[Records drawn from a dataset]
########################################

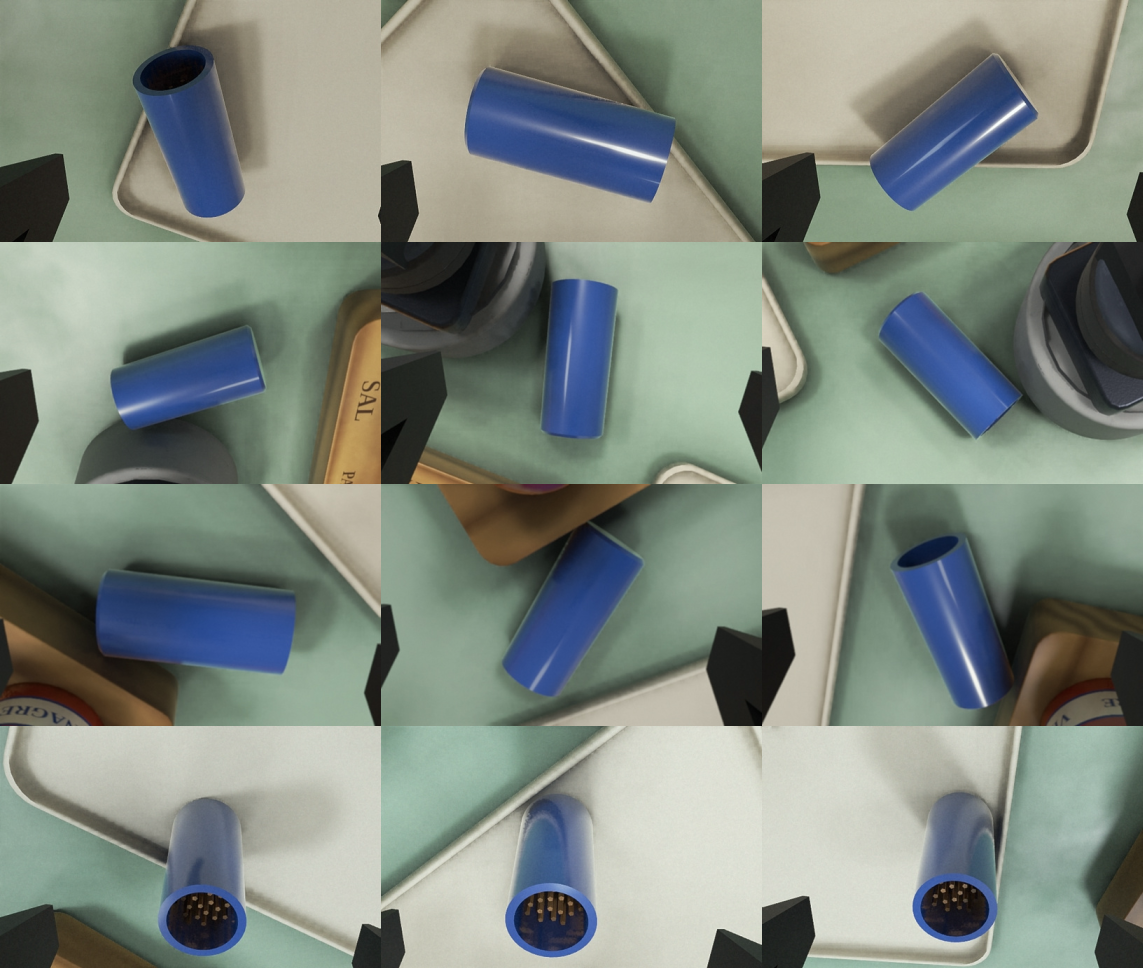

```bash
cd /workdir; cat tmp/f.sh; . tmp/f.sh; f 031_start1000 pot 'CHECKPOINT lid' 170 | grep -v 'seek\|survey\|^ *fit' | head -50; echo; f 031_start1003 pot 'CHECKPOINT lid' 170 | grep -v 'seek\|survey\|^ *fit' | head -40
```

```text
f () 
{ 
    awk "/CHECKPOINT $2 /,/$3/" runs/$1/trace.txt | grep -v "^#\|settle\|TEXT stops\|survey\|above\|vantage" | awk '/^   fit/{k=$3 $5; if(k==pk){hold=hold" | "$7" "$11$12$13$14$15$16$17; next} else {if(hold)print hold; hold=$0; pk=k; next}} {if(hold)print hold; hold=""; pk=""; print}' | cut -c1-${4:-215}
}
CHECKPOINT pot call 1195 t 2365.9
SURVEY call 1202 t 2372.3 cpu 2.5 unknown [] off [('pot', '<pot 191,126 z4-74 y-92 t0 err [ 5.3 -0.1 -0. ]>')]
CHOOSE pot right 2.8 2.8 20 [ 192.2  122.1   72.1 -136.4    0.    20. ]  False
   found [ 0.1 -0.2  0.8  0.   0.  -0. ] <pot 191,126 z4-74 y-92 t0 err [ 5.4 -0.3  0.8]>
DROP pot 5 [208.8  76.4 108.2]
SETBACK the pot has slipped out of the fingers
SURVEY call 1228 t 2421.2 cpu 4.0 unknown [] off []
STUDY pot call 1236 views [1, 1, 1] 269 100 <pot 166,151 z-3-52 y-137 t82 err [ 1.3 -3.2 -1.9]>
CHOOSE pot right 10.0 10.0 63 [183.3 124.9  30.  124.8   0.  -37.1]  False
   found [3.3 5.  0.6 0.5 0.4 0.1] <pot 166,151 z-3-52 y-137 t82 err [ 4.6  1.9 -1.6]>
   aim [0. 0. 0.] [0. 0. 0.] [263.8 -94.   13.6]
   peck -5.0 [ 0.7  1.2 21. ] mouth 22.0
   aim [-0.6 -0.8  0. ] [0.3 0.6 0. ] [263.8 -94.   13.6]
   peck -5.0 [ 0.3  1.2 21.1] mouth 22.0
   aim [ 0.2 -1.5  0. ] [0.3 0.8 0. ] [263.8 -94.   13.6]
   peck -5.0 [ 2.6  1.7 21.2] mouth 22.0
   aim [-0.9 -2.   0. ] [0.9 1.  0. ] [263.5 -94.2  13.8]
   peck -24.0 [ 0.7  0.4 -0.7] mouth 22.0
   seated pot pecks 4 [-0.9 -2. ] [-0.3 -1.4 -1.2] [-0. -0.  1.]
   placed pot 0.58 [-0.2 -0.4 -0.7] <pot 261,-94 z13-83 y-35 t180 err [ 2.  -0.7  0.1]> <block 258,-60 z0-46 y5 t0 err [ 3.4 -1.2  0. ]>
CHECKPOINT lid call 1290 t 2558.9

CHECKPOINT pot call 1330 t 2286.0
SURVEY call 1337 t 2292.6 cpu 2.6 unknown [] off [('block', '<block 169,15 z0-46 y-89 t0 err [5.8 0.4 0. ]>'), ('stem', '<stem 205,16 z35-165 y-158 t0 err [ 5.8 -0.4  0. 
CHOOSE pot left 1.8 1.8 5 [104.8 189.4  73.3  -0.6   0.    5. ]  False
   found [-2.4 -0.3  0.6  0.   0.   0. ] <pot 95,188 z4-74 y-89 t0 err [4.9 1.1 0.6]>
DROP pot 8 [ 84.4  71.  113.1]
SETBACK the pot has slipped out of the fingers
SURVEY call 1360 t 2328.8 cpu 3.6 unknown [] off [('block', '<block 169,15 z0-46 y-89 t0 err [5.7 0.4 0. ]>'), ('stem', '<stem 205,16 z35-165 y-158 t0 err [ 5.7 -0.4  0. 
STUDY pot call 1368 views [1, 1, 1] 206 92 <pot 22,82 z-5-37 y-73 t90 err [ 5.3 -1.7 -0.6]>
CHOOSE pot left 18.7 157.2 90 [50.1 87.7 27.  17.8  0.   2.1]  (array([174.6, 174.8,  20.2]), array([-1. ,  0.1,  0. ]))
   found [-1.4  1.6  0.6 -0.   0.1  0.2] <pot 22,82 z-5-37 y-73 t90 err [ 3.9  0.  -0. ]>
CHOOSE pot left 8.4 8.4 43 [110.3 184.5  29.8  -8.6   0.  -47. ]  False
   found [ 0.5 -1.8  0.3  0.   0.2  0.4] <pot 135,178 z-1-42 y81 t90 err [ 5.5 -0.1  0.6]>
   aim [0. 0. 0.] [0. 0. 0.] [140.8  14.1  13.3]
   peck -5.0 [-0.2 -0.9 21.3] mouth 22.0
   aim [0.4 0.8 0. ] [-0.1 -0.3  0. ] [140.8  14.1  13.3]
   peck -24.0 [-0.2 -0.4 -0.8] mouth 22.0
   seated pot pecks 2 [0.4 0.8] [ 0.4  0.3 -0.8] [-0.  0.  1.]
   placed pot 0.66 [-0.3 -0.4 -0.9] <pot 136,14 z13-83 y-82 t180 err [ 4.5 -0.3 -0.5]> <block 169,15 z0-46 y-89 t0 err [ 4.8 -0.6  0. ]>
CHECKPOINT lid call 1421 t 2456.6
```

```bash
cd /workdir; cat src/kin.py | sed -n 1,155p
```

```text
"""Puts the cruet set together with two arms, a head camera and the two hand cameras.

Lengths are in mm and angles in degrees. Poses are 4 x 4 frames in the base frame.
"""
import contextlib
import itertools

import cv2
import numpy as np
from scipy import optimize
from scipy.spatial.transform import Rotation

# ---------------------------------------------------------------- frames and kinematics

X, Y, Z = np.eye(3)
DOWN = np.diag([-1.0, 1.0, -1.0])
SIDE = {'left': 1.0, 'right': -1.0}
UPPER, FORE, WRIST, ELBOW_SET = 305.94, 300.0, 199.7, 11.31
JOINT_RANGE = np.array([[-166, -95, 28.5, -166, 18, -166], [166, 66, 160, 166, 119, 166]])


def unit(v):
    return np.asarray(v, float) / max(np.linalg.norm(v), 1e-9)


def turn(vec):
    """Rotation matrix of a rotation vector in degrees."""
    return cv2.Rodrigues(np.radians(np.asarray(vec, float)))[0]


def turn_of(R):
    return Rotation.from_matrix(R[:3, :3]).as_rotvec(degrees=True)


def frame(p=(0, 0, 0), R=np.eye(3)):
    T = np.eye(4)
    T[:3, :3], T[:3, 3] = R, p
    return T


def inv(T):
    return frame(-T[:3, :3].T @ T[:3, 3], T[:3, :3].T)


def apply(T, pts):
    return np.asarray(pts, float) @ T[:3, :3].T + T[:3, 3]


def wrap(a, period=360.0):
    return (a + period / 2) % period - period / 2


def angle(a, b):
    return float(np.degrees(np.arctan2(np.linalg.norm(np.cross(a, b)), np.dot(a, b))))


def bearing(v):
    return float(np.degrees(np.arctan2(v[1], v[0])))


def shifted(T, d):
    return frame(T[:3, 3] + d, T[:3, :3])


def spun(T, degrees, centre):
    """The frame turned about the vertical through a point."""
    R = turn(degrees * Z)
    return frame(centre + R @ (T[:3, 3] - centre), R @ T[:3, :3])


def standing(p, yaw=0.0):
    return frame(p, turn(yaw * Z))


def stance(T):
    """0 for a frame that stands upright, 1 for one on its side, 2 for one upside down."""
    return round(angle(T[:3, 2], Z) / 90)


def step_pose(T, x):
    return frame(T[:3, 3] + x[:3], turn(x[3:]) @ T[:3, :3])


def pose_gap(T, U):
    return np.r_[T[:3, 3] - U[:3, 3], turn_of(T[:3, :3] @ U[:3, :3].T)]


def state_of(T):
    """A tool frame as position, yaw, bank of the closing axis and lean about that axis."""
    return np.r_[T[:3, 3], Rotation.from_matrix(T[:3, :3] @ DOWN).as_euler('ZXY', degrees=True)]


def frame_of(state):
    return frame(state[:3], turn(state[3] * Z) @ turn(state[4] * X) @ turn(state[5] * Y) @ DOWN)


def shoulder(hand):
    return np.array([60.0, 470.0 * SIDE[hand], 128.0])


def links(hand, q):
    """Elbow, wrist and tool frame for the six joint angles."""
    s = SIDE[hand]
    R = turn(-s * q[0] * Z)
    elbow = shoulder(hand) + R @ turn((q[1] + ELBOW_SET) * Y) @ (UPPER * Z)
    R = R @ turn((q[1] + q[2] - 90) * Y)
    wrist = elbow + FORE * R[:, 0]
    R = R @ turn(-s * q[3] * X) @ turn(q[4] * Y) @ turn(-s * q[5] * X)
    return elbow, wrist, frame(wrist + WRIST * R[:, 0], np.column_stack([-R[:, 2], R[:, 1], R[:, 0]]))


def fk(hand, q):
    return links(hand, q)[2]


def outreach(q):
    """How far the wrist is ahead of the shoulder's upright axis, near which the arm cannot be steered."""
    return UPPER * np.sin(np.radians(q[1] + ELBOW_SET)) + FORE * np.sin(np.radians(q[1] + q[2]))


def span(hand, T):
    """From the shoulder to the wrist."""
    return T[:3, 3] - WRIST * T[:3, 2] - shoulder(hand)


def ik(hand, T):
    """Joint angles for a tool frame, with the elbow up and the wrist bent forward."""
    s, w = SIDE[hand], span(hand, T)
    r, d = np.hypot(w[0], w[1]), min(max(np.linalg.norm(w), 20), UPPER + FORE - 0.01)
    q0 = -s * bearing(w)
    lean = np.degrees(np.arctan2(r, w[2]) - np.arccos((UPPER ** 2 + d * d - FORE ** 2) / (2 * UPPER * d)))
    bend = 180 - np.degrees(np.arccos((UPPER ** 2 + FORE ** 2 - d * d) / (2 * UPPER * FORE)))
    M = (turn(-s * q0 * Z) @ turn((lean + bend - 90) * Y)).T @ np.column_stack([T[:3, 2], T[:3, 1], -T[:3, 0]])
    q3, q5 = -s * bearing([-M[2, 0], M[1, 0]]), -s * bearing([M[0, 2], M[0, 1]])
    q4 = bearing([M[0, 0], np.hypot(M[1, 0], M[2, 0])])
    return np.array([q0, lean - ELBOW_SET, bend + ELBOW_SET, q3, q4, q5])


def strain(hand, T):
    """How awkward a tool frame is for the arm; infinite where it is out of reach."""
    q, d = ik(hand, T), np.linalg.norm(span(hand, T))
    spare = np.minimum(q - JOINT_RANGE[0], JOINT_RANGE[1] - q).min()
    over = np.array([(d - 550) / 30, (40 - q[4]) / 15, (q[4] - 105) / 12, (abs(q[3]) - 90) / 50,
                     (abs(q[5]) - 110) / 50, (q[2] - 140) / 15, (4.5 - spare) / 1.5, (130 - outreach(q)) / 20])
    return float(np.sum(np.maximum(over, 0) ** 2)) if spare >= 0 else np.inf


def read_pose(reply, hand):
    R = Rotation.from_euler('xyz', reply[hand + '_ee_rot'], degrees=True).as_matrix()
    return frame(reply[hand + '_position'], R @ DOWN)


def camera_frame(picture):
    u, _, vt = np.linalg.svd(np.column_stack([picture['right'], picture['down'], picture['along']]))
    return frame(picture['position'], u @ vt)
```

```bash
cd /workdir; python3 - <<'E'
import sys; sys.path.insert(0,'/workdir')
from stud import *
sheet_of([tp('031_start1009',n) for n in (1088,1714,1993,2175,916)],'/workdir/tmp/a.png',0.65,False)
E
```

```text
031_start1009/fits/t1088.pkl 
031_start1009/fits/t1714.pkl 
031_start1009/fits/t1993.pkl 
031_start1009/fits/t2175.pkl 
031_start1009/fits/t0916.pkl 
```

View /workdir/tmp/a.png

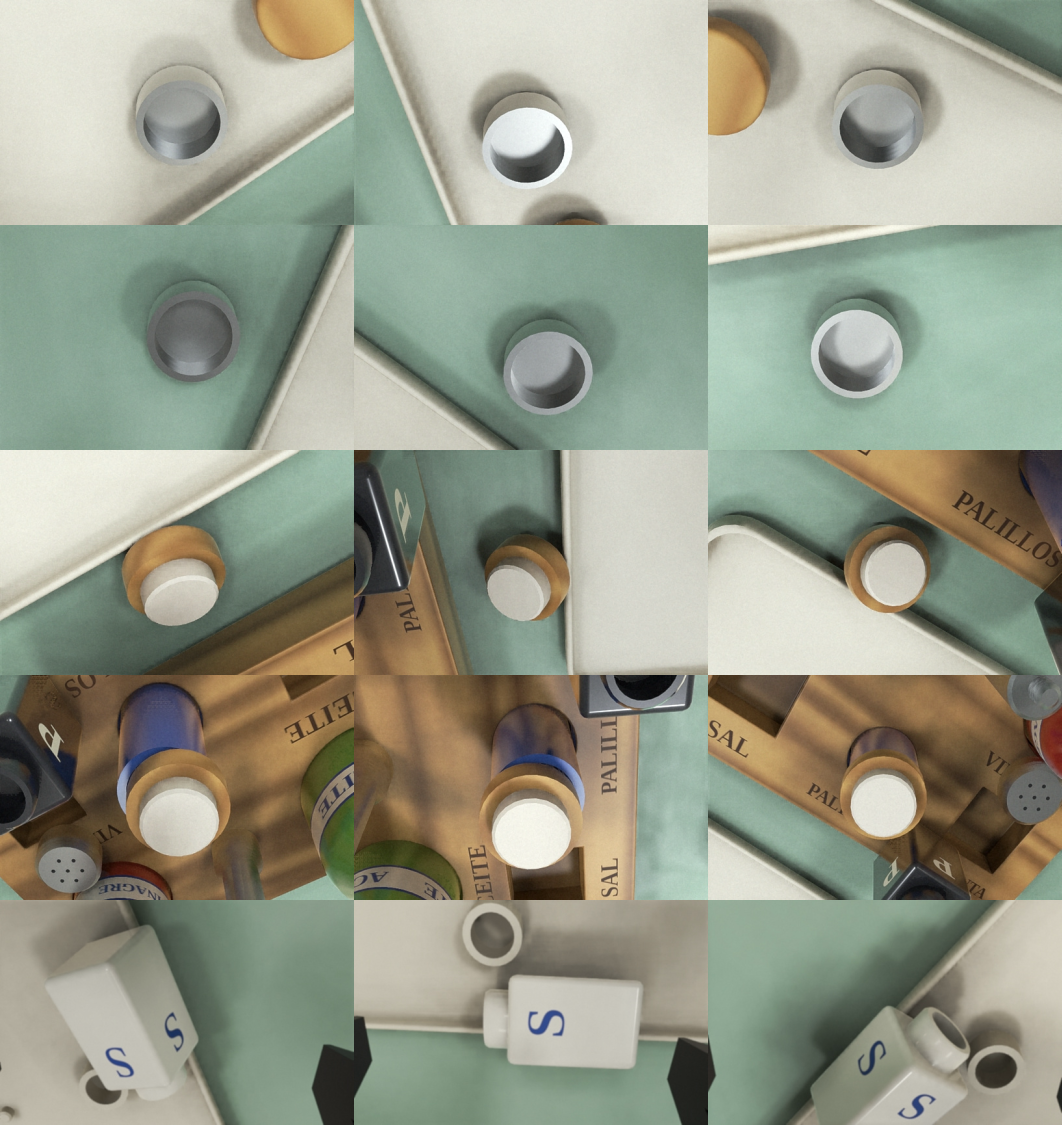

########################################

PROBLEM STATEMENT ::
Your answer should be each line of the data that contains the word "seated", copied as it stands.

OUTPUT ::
   seated pot pecks 4 [-0.9 -2. ] [-0.3 -1.4 -1.2] [-0. -0.  1.]
   seated pot pecks 2 [0.4 0.8] [ 0.4  0.3 -0.8] [-0.  0.  1.]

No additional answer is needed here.